Department of Defense Panel Recommends Disinterrment – American Forces Press Service – April 1998

A DoD senior working group recommends the remains of the Vietnam Unknown be disinterred at Arlington National Cemetery to see if new technology can identify that person.

The panel recommends subjecting the remains to mitochondrial DNA tests developed by the Armed Forces Identification Lab in Rockville, Md. Military experts can use the test to assist in the identification of skeletal remains.

Charles Cragin, acting assistant secretary of defense for reserve affairs, told Pentagon reporters Monday the remains now in the tomb could possibly be one of two men: Air Force 1st Lt. Michael J. Blassie or Army Capt. Rodney Strobridge. Blassie was an A-37 pilot, and Strobridge flew a Cobra helicopter. Both were shot down near An Loc, South Vietnam, on May 11, 1972.

Seven other Americans were lost in a 25-mile radius, and DoD would include them in the test if disinterment occurs.

Cragin said that if Defense Secretary William S. Cohen agrees with the group's recommendation, DoD will have to go to relatives on the mother's side of the family for samples to compare the DNA. Mitochondrial DNA is transported through the maternal line.

Blassie's family has pushed for disinterment. South Vietnamese soldiers recovered the remains and some personal effects from the crash site in October 1972. Prior to 1980, officials labeled the remains “believed to be” Blassie. In 1978, the Central Identification Laboratory in Honolulu, Hawaii, tested the skeletal remains.

“The anthropologists reached the forensic opinion that, looking at the stature of Lt. Blassie when compared with what they consider the outer parameters of the stature of the individual whose right humerus [upper arm] bone they were evaluating, that there was only a 1.1 percent probability that the stature of the individual who belonged to the [bone] could be 1st Lt. Blassie,” Cragin said.

Researchers also conducted blood typing tests on some hair and blood on a flight suit. “That blood typing came back with an O-negative grouping,” Cragin said. “1st Lt. Blassie's blood type was A-positive.”

Cragin said based on the evidence, officials reclassified the remains to “unknown remains X26.”

In 1984, the remains were interred at the Tomb of the Unknowns at Arlington alongside service members from World War I, World War II and the Korean War.

If Cohen decides to disinter the remains, Cragin listed the possible outcomes. “First is that [mitochondrial] DNA testing could conclusively identify the remains … ; second, that [mitochondrial] DNA could determine that there is not a match with any of the nine candidates; or third, that the testing would be inconclusive and we'd essentially be left with a historic record and the facts as we know them today,” Cragin said.

He stressed the report has not been submitted to Cohen. But Cohen, during a press briefing the same day in the Senate, said he would decide in a week or two.

Pentagon officials have contacted relatives of the men affected, veterans groups and Congress. Cragin said the primary issues at stake are the sanctity of the tomb and the U.S. national commitment to a full accounting of missing service members.

He said the senior working group looked at the issues surfaced by the Blassie family, the reliability of mitochondrial DNA tests and the legal implications involved with a disinterment from the Tomb of the Unknowns.

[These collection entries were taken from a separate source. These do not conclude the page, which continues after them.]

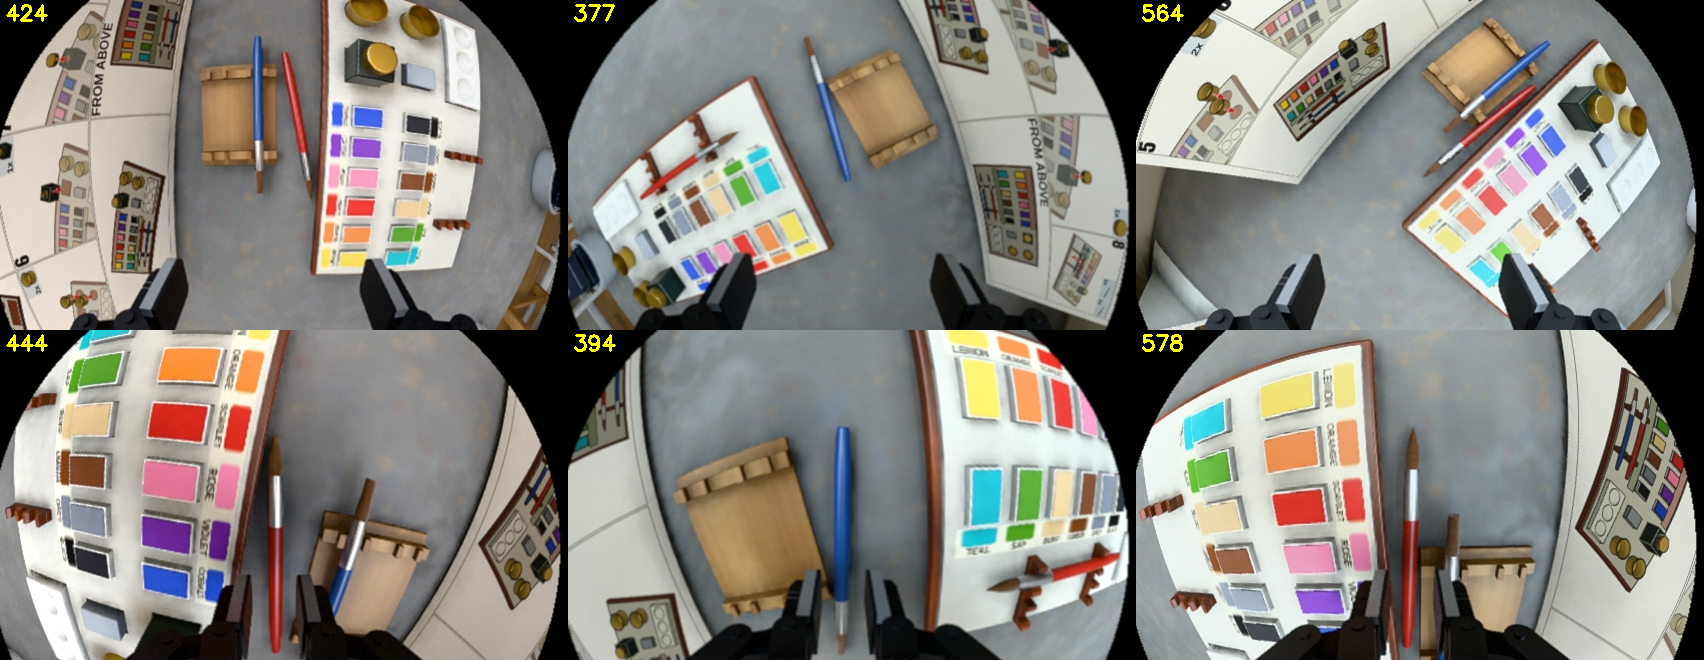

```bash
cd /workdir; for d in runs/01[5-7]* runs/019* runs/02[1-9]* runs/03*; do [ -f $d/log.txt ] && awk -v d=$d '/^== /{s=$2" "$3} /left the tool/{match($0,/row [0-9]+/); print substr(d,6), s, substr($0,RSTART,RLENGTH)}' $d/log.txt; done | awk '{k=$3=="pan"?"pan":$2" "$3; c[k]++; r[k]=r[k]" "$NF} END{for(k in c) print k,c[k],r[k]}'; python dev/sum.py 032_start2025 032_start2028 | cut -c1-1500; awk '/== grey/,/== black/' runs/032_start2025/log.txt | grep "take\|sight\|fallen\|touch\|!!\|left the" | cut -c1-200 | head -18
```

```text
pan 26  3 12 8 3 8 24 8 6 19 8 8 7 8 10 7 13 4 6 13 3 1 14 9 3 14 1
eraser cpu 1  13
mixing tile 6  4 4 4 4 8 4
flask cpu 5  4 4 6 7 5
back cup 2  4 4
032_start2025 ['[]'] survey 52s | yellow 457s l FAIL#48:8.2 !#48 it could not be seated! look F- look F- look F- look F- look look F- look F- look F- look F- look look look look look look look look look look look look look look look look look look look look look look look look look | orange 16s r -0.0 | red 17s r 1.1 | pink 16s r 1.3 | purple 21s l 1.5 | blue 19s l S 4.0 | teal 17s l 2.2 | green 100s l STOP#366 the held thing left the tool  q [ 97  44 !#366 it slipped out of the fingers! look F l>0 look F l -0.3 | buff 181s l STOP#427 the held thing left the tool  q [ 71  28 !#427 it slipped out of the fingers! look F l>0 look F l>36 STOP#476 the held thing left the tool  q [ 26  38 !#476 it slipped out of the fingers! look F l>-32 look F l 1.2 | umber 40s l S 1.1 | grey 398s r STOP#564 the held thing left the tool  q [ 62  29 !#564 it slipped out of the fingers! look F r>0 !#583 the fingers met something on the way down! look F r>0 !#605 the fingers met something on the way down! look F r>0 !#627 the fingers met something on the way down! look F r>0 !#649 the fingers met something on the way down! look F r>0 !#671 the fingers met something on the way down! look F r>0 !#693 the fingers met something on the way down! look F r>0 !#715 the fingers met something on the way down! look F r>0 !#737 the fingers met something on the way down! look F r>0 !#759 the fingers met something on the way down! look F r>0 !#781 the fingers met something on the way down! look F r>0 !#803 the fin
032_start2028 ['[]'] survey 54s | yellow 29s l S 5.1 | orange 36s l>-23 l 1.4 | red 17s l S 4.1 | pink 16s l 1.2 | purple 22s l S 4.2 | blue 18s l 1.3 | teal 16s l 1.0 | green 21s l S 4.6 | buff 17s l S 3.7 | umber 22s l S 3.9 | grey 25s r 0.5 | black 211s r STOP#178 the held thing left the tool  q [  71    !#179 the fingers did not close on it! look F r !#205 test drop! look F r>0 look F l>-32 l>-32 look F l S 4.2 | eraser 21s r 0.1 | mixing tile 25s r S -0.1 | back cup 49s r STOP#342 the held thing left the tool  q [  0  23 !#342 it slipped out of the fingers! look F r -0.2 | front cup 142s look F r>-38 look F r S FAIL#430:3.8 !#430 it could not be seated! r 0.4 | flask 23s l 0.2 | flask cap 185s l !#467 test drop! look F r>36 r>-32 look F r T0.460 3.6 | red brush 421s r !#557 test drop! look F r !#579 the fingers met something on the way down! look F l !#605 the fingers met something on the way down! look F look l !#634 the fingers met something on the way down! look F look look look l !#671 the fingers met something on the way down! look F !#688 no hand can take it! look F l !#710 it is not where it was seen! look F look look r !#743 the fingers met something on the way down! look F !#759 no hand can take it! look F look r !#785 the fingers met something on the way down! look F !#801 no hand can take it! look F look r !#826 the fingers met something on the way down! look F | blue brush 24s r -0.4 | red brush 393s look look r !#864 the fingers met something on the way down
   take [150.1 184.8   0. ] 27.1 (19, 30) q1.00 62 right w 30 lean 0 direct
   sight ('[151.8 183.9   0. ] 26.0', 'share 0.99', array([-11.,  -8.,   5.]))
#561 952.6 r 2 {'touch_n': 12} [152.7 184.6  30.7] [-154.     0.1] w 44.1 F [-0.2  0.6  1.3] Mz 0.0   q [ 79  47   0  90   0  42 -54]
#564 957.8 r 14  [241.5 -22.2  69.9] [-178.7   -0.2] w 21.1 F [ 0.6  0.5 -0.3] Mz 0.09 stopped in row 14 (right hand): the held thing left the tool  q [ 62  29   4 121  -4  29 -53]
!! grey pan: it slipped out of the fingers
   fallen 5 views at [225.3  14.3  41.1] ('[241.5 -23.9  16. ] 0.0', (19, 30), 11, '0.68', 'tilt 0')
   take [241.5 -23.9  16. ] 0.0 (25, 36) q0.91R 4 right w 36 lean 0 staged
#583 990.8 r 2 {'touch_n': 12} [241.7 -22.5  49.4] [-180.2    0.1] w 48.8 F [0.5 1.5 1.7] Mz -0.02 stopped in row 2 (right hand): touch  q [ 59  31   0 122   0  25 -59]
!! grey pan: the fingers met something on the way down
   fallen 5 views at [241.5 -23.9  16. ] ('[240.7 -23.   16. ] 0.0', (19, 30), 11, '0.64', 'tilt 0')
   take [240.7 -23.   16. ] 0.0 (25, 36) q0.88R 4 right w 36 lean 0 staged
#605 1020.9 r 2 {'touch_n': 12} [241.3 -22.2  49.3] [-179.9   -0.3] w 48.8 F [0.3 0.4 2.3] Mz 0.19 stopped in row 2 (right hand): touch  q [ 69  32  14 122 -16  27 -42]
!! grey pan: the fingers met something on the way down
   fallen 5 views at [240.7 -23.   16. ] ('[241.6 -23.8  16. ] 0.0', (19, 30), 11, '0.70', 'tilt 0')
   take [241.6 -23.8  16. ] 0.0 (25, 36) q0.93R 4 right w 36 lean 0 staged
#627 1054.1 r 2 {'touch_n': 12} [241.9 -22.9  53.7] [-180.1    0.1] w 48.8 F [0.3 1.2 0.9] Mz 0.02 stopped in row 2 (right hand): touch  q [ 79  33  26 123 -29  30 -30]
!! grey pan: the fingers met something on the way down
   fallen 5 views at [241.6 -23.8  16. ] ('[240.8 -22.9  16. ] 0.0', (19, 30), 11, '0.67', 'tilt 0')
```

The group concluded there were enough remains to justify disinterment. “The people at [the Central Identification Laboratory] who were familiar with these remains at the time they were interred in the Tomb … expressed the opinion that they felt there was a greater than 50 percent probability of being able to extract mitochondrial DNA from these remains,” Cragin said.

The group asked the DoD general counsel about legal implications in disinterment. “To a great extent we follow the precedent of state law, which is essentially that you disinter when good cause is shown,” Cragin said.